Another Eye

Another Eye: Fynn Ribbeck
Screening and conversation between Fynn Ribbeck and Marcel Odenbach

Thursday, March 24, 2022
7 PM

Another Eye is a new series for contemporary film, video, and related talk formats. Conceived to expand upon previous formats such as the display window shows (2008–2017) and the Elbow Room series (2019-2021), which offered young artists an opportunity to make their first institutional presentations at the Kunstverein, Another Eye is dedicated to practices in film, video, and animation. With events taking place four times a year in the foyer of the Kunstverein and other locations in the city, the series provides young film and video artists a space for presenting new work and ongoing research. Following a period of social isolation, Another Eye aims to create a collective framework for the negotiation of different cinematic practices and discourses, and for experimenting with new presentation formats for film and cinema. The series thus sustains an interrogation of the contemporary significance of artistic moving images in the “post-cinematic” era, in which the distribution, production, and consumption of film and video have radically changed. The title refers to the Kunstverein’s window facade, which offers a broad, almost panoptic view unto Grabbeplatz and vice versa. The idea of an enormous architectural eye that negotiates between views of interior and exterior space is carried over to the projection screen, where these are temporarily replaced by other, filmic views. For Another Eye, Düsseldorf-based artist Mira Mann has developed a new display system which—like blinds, shades, and other kinds of window covering—invokes an idea of shielding while also playing with porosity and reflection. The temporary space thus emerging offers delineation and protection, while opening up other, fictional spaces.

To launch the series, Fynn Ribbeck (lives and works in Düsseldorf and Wuppertal) will present his latest animated film Lesson of the Airplane (2021) and, in conversation with video artist Marcel Odenbach, will give insights into his ongoing research and practice.

It’s a frequently repeated scene: small, box-like cars driving away in a column as if tied together on a string, through suggested blank-and-white landscapes that are both interior and exterior. Elsewhere they remain motionless, headlights on, either lined up uniformly on the road in front of architecture that evokes the International Style or in some anonymous location that could well be a public car park. The characters, forms, and structures that Fynn Ribbeck models are collaged together freely and frequently, placing them in differing contexts. The figures and objects thus do not retain their original meanings, making it possible for them instead to be situated into new works, into entirely new combinations. Based on (personal) recollections and dreams, Ribbeck sparingly uses the medium of animation to narrate highly atmospheric impressions and moods that elude the laws of the real world. Architecture significantly shapes each scene in his video works, assuming a role that goes way beyond being a mere backdrop for moving or stationary cars. This is also true of his latest animated film Lesson of the Airplane (2021), which narrates a fictional dream of the journalist and Red Army Faction terrorist Ulrike Meinhof: minimalistic depictions of the architecture of power and of stylized 60s and 70s interiors alternate with imagined dream sequences that emerge as mirrors of the protagonist’s personal and political motivations. Images both abstract and well-known—some modelled on press photos of the time—merge into one another, deconstructing Meinhof as a political figure. The unreality shared by Ribbeck’s works is enhanced by the sometimes unsettled surface structure of the rendered images. A visual flickering emerges, like that of an elusive memory which recedes even further with every attempt made to capture and visualize it. Like a dream that disappears in the morning to be superseded by reality.

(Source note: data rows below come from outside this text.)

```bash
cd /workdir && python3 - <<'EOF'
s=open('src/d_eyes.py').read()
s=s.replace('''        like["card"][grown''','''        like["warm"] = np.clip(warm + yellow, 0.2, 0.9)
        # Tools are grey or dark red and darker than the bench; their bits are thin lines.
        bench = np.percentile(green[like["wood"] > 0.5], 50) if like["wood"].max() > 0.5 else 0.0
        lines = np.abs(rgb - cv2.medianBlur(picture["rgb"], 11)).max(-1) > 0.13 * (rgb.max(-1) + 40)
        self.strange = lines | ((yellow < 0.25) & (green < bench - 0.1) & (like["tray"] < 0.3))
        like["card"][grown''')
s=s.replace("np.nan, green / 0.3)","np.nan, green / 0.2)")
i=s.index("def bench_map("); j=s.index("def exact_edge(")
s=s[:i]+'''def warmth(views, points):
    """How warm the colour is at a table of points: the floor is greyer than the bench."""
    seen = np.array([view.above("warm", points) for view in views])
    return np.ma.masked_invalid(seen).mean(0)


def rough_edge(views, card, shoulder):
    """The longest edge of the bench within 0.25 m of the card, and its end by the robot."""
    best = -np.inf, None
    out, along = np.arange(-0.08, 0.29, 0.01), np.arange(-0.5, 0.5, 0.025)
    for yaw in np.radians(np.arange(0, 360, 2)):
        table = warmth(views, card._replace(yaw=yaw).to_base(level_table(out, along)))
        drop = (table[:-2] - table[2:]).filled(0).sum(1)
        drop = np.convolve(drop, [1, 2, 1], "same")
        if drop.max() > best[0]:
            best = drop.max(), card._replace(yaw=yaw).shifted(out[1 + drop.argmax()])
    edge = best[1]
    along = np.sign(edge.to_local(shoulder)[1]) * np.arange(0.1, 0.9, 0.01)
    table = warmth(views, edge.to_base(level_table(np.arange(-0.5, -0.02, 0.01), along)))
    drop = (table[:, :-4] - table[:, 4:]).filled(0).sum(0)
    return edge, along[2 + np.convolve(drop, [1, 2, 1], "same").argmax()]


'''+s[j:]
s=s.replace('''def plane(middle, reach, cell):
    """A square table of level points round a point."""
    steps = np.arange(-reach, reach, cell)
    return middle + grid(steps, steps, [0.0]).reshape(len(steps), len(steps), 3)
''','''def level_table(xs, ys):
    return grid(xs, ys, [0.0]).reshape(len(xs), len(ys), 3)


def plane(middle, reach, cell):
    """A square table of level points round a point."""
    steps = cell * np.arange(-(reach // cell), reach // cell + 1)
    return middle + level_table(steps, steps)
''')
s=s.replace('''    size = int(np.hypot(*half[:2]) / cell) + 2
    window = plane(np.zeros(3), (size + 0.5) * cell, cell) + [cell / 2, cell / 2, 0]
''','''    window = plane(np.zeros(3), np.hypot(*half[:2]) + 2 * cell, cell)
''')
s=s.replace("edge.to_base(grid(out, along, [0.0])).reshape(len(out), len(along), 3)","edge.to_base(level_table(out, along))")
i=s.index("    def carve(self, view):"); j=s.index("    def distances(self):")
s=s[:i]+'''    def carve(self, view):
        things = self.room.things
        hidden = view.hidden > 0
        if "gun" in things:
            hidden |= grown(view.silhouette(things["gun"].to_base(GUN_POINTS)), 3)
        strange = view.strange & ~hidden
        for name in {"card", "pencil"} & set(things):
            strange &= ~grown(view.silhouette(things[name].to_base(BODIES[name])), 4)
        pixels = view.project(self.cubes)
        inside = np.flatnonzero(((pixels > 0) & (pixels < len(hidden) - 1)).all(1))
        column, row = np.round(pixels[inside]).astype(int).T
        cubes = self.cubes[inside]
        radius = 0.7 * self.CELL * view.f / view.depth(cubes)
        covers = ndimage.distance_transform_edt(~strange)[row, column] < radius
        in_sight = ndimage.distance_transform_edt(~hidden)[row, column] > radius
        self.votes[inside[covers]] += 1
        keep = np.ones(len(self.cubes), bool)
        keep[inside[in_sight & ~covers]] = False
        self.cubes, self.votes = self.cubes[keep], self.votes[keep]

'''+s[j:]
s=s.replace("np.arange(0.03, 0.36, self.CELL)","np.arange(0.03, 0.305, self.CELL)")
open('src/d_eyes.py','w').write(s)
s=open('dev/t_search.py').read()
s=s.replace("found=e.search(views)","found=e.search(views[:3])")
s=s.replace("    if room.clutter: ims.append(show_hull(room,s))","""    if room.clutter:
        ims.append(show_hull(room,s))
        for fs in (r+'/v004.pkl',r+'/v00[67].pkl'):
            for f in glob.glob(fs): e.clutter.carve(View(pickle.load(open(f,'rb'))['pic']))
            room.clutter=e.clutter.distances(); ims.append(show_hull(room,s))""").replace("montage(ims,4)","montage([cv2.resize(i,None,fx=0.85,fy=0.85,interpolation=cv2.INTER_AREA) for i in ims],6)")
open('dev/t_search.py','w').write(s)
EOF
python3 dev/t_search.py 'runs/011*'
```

Fynn Ribbeck (born 1995, lives in Düsseldorf) studied at Kunstakademie Düsseldorf under Rebecca Warren and Marcel Odenbach, completing his studies last year as a Meisterschüler (master student) of Dominique Gonzalez-Foerster. His works have been shown in group and solo exhibitions at venues including Kunsthalle Düsseldorf (2019), Kunstmuseum Solingen (as part of the 75th International Bergisches Land Art Exhibition), and Cologne’s Moltkerei Werkstatt (both 2021).

In the two weeks following each event, the films and research materials presented will remain present in the Kunstverein’s foyer and will be accessible to interested visitors.

Another Eye is curated by Kathrin Bentele and Gesa Hüwe.

For this event, the 3G rule applies.

Another Eye is supported by The Gingko Foundation.